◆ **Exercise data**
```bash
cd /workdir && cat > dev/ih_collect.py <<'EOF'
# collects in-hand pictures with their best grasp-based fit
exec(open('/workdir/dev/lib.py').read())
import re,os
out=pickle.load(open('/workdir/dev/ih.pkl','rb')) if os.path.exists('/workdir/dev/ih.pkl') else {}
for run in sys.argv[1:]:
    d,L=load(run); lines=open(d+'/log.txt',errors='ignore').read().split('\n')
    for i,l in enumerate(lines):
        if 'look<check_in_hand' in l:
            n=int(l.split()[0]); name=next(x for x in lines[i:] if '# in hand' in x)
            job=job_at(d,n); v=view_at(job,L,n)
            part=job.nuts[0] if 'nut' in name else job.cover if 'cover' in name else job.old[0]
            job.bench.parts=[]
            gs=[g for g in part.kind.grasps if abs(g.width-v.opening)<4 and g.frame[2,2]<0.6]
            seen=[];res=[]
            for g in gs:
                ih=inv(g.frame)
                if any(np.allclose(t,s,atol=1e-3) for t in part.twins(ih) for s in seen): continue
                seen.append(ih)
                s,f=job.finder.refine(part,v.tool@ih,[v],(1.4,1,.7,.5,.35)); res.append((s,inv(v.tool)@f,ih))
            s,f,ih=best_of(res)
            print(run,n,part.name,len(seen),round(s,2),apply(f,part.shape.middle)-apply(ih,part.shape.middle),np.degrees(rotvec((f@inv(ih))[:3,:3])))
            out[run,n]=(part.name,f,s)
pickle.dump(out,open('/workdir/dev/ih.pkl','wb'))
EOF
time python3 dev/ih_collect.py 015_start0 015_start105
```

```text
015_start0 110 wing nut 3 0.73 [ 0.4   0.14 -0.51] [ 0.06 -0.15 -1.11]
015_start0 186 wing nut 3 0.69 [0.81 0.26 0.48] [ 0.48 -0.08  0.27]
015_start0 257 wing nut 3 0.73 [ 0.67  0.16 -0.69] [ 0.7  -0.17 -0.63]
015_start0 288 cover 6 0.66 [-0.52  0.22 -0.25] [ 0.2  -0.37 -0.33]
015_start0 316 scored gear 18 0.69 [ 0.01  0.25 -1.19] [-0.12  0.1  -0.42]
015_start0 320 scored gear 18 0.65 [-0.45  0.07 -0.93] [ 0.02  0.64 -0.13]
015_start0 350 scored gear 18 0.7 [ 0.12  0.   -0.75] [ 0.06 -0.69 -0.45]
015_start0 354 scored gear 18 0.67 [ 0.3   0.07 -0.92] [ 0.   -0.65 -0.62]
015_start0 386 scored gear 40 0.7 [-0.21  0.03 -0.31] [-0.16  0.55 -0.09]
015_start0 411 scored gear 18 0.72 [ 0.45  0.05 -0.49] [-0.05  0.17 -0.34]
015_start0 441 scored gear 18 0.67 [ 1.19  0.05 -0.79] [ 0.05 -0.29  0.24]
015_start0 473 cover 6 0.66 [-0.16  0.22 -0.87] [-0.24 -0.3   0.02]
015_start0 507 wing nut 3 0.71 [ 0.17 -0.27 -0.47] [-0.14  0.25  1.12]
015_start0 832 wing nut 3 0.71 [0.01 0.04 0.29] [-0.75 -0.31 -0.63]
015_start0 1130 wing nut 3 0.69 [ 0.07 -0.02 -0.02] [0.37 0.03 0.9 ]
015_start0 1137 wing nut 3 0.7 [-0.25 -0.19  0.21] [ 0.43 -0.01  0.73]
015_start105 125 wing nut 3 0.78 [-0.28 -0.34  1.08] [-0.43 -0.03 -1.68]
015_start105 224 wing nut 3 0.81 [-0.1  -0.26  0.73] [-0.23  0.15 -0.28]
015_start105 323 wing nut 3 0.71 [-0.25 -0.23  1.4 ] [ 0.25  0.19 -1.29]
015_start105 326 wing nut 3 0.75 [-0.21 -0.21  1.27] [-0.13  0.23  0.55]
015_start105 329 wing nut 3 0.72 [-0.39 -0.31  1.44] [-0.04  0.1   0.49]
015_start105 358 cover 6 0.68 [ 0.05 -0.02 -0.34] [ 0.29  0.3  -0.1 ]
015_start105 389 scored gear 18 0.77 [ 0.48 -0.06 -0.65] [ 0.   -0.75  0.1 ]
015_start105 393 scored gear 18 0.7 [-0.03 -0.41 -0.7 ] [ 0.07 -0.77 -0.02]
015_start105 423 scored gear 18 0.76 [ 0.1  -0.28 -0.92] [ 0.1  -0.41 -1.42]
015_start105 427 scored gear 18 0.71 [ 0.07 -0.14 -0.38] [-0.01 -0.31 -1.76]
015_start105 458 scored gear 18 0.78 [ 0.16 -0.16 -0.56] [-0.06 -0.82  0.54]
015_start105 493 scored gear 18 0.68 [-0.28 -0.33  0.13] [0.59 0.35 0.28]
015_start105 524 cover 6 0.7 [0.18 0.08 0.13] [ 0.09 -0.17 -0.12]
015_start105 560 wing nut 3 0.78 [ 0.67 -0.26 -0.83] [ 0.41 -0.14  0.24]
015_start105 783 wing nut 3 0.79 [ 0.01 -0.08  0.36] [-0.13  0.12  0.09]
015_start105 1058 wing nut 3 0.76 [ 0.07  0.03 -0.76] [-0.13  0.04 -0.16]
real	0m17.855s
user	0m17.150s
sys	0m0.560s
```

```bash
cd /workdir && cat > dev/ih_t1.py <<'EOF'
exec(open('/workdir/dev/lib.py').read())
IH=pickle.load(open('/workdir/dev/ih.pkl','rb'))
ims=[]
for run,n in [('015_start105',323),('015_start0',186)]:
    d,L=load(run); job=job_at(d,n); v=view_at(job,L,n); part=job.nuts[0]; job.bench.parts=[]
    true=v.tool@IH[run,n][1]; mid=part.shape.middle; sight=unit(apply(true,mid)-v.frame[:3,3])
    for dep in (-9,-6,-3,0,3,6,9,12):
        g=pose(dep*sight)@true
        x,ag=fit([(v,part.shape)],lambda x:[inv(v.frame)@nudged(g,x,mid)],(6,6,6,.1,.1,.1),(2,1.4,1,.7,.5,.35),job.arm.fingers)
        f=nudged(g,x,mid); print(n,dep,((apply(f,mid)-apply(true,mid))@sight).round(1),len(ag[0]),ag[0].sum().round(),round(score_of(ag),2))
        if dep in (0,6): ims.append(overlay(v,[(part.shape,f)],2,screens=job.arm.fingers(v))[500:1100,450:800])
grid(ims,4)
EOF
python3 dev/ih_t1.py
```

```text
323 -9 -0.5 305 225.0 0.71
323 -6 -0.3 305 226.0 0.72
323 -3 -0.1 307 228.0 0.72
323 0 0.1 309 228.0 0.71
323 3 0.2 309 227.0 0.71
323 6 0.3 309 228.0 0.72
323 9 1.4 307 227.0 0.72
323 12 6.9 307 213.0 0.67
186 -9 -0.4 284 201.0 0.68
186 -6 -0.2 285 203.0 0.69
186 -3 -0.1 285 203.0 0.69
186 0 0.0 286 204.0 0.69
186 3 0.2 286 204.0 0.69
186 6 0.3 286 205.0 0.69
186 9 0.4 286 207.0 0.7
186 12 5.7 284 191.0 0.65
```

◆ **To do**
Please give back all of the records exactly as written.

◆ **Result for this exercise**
```bash
cd /workdir && cat > dev/ih_collect.py <<'EOF'
# collects in-hand pictures with their best grasp-based fit
exec(open('/workdir/dev/lib.py').read())
import re,os
out=pickle.load(open('/workdir/dev/ih.pkl','rb')) if os.path.exists('/workdir/dev/ih.pkl') else {}
for run in sys.argv[1:]:
    d,L=load(run); lines=open(d+'/log.txt',errors='ignore').read().split('\n')
    for i,l in enumerate(lines):
        if 'look<check_in_hand' in l:
            n=int(l.split()[0]); name=next(x for x in lines[i:] if '# in hand' in x)
            job=job_at(d,n); v=view_at(job,L,n)
            part=job.nuts[0] if 'nut' in name else job.cover if 'cover' in name else job.old[0]
            job.bench.parts=[]
            gs=[g for g in part.kind.grasps if abs(g.width-v.opening)<4 and g.frame[2,2]<0.6]
            seen=[];res=[]
            for g in gs:
                ih=inv(g.frame)
                if any(np.allclose(t,s,atol=1e-3) for t in part.twins(ih) for s in seen): continue
                seen.append(ih)
                s,f=job.finder.refine(part,v.tool@ih,[v],(1.4,1,.7,.5,.35)); res.append((s,inv(v.tool)@f,ih))
            s,f,ih=best_of(res)
            print(run,n,part.name,len(seen),round(s,2),apply(f,part.shape.middle)-apply(ih,part.shape.middle),np.degrees(rotvec((f@inv(ih))[:3,:3])))
            out[run,n]=(part.name,f,s)
pickle.dump(out,open('/workdir/dev/ih.pkl','wb'))
EOF
time python3 dev/ih_collect.py 015_start0 015_start105
```

```text
015_start0 110 wing nut 3 0.73 [ 0.4   0.14 -0.51] [ 0.06 -0.15 -1.11]
015_start0 186 wing nut 3 0.69 [0.81 0.26 0.48] [ 0.48 -0.08  0.27]
015_start0 257 wing nut 3 0.73 [ 0.67  0.16 -0.69] [ 0.7  -0.17 -0.63]
015_start0 288 cover 6 0.66 [-0.52  0.22 -0.25] [ 0.2  -0.37 -0.33]
015_start0 316 scored gear 18 0.69 [ 0.01  0.25 -1.19] [-0.12  0.1  -0.42]
015_start0 320 scored gear 18 0.65 [-0.45  0.07 -0.93] [ 0.02  0.64 -0.13]
015_start0 350 scored gear 18 0.7 [ 0.12  0.   -0.75] [ 0.06 -0.69 -0.45]
015_start0 354 scored gear 18 0.67 [ 0.3   0.07 -0.92] [ 0.   -0.65 -0.62]
015_start0 386 scored gear 40 0.7 [-0.21  0.03 -0.31] [-0.16  0.55 -0.09]
015_start0 411 scored gear 18 0.72 [ 0.45  0.05 -0.49] [-0.05  0.17 -0.34]
015_start0 441 scored gear 18 0.67 [ 1.19  0.05 -0.79] [ 0.05 -0.29  0.24]
015_start0 473 cover 6 0.66 [-0.16  0.22 -0.87] [-0.24 -0.3   0.02]
015_start0 507 wing nut 3 0.71 [ 0.17 -0.27 -0.47] [-0.14  0.25  1.12]
015_start0 832 wing nut 3 0.71 [0.01 0.04 0.29] [-0.75 -0.31 -0.63]
015_start0 1130 wing nut 3 0.69 [ 0.07 -0.02 -0.02] [0.37 0.03 0.9 ]
015_start0 1137 wing nut 3 0.7 [-0.25 -0.19  0.21] [ 0.43 -0.01  0.73]
015_start105 125 wing nut 3 0.78 [-0.28 -0.34  1.08] [-0.43 -0.03 -1.68]
015_start105 224 wing nut 3 0.81 [-0.1  -0.26  0.73] [-0.23  0.15 -0.28]
015_start105 323 wing nut 3 0.71 [-0.25 -0.23  1.4 ] [ 0.25  0.19 -1.29]
015_start105 326 wing nut 3 0.75 [-0.21 -0.21  1.27] [-0.13  0.23  0.55]
015_start105 329 wing nut 3 0.72 [-0.39 -0.31  1.44] [-0.04  0.1   0.49]
015_start105 358 cover 6 0.68 [ 0.05 -0.02 -0.34] [ 0.29  0.3  -0.1 ]
015_start105 389 scored gear 18 0.77 [ 0.48 -0.06 -0.65] [ 0.   -0.75  0.1 ]
015_start105 393 scored gear 18 0.7 [-0.03 -0.41 -0.7 ] [ 0.07 -0.77 -0.02]
015_start105 423 scored gear 18 0.76 [ 0.1  -0.28 -0.92] [ 0.1  -0.41 -1.42]
015_start105 427 scored gear 18 0.71 [ 0.07 -0.14 -0.38] [-0.01 -0.31 -1.76]
015_start105 458 scored gear 18 0.78 [ 0.16 -0.16 -0.56] [-0.06 -0.82  0.54]
015_start105 493 scored gear 18 0.68 [-0.28 -0.33  0.13] [0.59 0.35 0.28]
015_start105 524 cover 6 0.7 [0.18 0.08 0.13] [ 0.09 -0.17 -0.12]
015_start105 560 wing nut 3 0.78 [ 0.67 -0.26 -0.83] [ 0.41 -0.14  0.24]
015_start105 783 wing nut 3 0.79 [ 0.01 -0.08  0.36] [-0.13  0.12  0.09]
015_start105 1058 wing nut 3 0.76 [ 0.07  0.03 -0.76] [-0.13  0.04 -0.16]
real	0m17.855s
user	0m17.150s
sys	0m0.560s
```

```bash
cd /workdir && cat > dev/ih_t1.py <<'EOF'
exec(open('/workdir/dev/lib.py').read())
IH=pickle.load(open('/workdir/dev/ih.pkl','rb'))
ims=[]
for run,n in [('015_start105',323),('015_start0',186)]:
    d,L=load(run); job=job_at(d,n); v=view_at(job,L,n); part=job.nuts[0]; job.bench.parts=[]
    true=v.tool@IH[run,n][1]; mid=part.shape.middle; sight=unit(apply(true,mid)-v.frame[:3,3])
    for dep in (-9,-6,-3,0,3,6,9,12):
        g=pose(dep*sight)@true
        x,ag=fit([(v,part.shape)],lambda x:[inv(v.frame)@nudged(g,x,mid)],(6,6,6,.1,.1,.1),(2,1.4,1,.7,.5,.35),job.arm.fingers)
        f=nudged(g,x,mid); print(n,dep,((apply(f,mid)-apply(true,mid))@sight).round(1),len(ag[0]),ag[0].sum().round(),round(score_of(ag),2))
        if dep in (0,6): ims.append(overlay(v,[(part.shape,f)],2,screens=job.arm.fingers(v))[500:1100,450:800])
grid(ims,4)
EOF
python3 dev/ih_t1.py
```

```text
323 -9 -0.5 305 225.0 0.71
323 -6 -0.3 305 226.0 0.72
323 -3 -0.1 307 228.0 0.72
323 0 0.1 309 228.0 0.71
323 3 0.2 309 227.0 0.71
323 6 0.3 309 228.0 0.72
323 9 1.4 307 227.0 0.72
323 12 6.9 307 213.0 0.67
186 -9 -0.4 284 201.0 0.68
186 -6 -0.2 285 203.0 0.69
186 -3 -0.1 285 203.0 0.69
186 0 0.0 286 204.0 0.69
186 3 0.2 286 204.0 0.69
186 6 0.3 286 205.0 0.69
186 9 0.4 286 207.0 0.7
186 12 5.7 284 191.0 0.65
```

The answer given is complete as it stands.